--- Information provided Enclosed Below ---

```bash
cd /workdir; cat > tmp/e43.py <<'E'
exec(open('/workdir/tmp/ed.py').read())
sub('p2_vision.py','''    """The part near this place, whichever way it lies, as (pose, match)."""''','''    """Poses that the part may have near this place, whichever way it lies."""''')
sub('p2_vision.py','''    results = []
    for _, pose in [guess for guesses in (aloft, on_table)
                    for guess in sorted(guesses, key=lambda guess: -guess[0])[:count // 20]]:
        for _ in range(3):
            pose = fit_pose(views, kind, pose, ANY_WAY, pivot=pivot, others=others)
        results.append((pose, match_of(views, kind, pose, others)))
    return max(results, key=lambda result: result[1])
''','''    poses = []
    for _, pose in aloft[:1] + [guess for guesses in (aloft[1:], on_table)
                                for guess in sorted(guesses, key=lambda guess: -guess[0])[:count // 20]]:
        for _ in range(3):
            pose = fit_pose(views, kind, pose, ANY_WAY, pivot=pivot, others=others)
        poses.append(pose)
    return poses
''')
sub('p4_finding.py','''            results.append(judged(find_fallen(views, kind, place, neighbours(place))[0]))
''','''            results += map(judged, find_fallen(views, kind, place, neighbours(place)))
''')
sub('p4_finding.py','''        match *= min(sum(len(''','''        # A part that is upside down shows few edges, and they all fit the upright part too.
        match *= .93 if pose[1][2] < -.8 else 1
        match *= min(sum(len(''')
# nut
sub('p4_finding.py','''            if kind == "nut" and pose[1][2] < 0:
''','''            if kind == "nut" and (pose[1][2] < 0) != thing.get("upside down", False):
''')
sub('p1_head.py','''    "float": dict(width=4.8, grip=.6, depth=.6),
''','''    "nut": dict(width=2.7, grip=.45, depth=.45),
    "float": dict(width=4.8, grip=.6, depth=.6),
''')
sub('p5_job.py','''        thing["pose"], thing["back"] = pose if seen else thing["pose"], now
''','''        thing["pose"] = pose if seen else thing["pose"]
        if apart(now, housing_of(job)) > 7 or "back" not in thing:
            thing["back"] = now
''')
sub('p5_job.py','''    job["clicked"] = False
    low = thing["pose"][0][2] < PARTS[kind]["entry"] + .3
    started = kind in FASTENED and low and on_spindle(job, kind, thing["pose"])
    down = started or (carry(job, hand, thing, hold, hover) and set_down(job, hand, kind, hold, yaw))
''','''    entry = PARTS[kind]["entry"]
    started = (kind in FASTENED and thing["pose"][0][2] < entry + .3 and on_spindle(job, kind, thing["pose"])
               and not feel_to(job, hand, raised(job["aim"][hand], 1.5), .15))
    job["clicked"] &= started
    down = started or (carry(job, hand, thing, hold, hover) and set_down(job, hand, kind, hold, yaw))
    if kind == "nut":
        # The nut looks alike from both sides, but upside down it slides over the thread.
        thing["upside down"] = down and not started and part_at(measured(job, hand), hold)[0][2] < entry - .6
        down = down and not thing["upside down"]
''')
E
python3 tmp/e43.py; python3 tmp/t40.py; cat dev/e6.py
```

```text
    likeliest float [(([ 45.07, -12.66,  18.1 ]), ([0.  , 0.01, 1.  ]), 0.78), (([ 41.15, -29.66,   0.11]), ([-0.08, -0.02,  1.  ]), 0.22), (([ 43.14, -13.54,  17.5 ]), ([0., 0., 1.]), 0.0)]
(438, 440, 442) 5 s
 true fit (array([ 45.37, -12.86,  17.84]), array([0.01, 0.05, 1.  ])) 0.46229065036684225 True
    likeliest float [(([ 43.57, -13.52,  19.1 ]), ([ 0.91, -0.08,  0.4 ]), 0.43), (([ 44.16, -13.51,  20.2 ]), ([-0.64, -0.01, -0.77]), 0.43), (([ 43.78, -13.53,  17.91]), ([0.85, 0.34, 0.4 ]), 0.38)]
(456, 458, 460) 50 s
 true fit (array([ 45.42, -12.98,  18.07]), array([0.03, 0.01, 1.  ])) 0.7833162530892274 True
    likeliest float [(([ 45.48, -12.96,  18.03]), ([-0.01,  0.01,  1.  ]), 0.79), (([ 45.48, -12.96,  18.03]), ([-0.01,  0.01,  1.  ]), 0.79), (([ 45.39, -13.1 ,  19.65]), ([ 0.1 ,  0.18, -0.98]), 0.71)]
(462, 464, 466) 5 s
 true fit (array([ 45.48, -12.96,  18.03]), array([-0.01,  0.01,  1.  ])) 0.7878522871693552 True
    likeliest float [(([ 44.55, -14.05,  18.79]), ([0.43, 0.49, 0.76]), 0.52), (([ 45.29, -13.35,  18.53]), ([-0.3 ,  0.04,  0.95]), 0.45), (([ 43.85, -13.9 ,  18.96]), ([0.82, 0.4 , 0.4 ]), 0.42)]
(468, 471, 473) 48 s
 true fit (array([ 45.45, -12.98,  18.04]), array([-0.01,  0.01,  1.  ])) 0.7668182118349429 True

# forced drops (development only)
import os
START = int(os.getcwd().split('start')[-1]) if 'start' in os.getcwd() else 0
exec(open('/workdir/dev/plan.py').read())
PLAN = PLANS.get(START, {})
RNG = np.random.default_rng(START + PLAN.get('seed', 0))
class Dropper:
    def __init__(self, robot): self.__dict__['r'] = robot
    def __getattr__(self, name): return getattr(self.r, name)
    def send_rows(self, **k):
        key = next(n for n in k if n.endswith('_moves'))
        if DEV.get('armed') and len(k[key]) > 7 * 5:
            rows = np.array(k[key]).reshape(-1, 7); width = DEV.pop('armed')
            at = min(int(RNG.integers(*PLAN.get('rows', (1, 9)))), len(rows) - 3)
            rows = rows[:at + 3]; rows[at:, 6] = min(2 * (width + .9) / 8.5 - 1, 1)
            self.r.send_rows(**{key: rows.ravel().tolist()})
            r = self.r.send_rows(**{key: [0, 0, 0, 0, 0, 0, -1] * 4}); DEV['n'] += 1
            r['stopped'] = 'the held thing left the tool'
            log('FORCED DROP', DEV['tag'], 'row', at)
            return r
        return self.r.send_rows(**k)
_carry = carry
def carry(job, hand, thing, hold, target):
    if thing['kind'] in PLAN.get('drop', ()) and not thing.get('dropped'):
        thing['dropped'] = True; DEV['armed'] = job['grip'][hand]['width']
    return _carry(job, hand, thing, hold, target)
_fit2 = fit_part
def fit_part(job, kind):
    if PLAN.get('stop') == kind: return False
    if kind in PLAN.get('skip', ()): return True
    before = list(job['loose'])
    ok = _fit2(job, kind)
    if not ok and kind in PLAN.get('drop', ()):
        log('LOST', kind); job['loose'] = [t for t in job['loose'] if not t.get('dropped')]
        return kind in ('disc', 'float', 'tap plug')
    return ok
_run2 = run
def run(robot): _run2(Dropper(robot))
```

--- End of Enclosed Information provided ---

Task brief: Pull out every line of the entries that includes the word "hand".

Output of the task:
    down = started or (carry(job, hand, thing, hold, hover) and set_down(job, hand, kind, hold, yaw))
               and not feel_to(job, hand, raised(job["aim"][hand], 1.5), .15))
    down = started or (carry(job, hand, thing, hold, hover) and set_down(job, hand, kind, hold, yaw))
        thing["upside down"] = down and not started and part_at(measured(job, hand), hold)[0][2] < entry - .6
def carry(job, hand, thing, hold, target):
        thing['dropped'] = True; DEV['armed'] = job['grip'][hand]['width']
    return _carry(job, hand, thing, hold, target)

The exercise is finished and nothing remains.